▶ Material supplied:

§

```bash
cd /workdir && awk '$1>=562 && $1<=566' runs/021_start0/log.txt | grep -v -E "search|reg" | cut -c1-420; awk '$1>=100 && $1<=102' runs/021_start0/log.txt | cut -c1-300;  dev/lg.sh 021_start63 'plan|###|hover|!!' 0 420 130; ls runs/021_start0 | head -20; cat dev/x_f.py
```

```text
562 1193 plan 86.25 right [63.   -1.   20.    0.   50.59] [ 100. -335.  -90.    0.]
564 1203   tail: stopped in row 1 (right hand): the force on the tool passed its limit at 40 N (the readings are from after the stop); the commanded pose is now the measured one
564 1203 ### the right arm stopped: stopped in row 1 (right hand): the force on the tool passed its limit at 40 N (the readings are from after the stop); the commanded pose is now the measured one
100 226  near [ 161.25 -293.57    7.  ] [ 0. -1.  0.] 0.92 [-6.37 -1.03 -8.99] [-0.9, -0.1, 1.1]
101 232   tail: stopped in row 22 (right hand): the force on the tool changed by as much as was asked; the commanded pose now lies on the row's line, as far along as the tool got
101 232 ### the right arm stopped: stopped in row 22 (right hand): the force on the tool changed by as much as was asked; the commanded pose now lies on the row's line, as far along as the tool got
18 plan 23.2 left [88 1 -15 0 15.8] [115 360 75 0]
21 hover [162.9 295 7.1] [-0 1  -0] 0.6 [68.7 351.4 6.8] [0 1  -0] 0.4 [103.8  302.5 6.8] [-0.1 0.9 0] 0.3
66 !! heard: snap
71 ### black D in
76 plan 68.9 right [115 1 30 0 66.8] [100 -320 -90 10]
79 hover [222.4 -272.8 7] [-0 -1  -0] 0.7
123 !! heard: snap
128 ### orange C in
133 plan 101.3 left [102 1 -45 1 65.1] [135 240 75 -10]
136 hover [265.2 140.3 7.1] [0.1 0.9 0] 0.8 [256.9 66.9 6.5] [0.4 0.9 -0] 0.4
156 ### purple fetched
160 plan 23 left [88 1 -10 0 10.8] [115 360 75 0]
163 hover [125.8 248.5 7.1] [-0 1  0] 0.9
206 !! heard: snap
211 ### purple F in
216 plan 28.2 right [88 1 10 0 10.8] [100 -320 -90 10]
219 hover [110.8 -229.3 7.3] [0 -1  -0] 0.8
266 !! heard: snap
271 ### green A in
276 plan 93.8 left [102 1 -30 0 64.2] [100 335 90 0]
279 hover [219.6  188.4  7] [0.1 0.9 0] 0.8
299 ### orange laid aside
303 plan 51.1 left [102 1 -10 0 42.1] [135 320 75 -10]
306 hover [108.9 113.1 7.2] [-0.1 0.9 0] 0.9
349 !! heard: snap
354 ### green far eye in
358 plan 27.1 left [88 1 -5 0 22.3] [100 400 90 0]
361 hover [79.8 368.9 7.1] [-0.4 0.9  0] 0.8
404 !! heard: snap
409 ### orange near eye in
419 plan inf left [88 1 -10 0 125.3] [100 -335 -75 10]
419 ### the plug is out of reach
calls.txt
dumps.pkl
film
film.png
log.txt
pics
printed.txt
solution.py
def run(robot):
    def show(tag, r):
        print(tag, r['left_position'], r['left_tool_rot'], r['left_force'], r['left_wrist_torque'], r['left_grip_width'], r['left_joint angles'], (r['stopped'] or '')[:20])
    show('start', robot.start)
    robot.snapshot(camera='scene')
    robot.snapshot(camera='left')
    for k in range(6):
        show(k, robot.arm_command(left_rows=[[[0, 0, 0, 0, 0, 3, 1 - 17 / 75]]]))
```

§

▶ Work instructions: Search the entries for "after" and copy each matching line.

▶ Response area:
564 1203   tail: stopped in row 1 (right hand): the force on the tool passed its limit at 40 N (the readings are from after the stop); the commanded pose is now the measured one
564 1203 ### the right arm stopped: stopped in row 1 (right hand): the force on the tool passed its limit at 40 N (the readings are from after the stop); the commanded pose is now the measured one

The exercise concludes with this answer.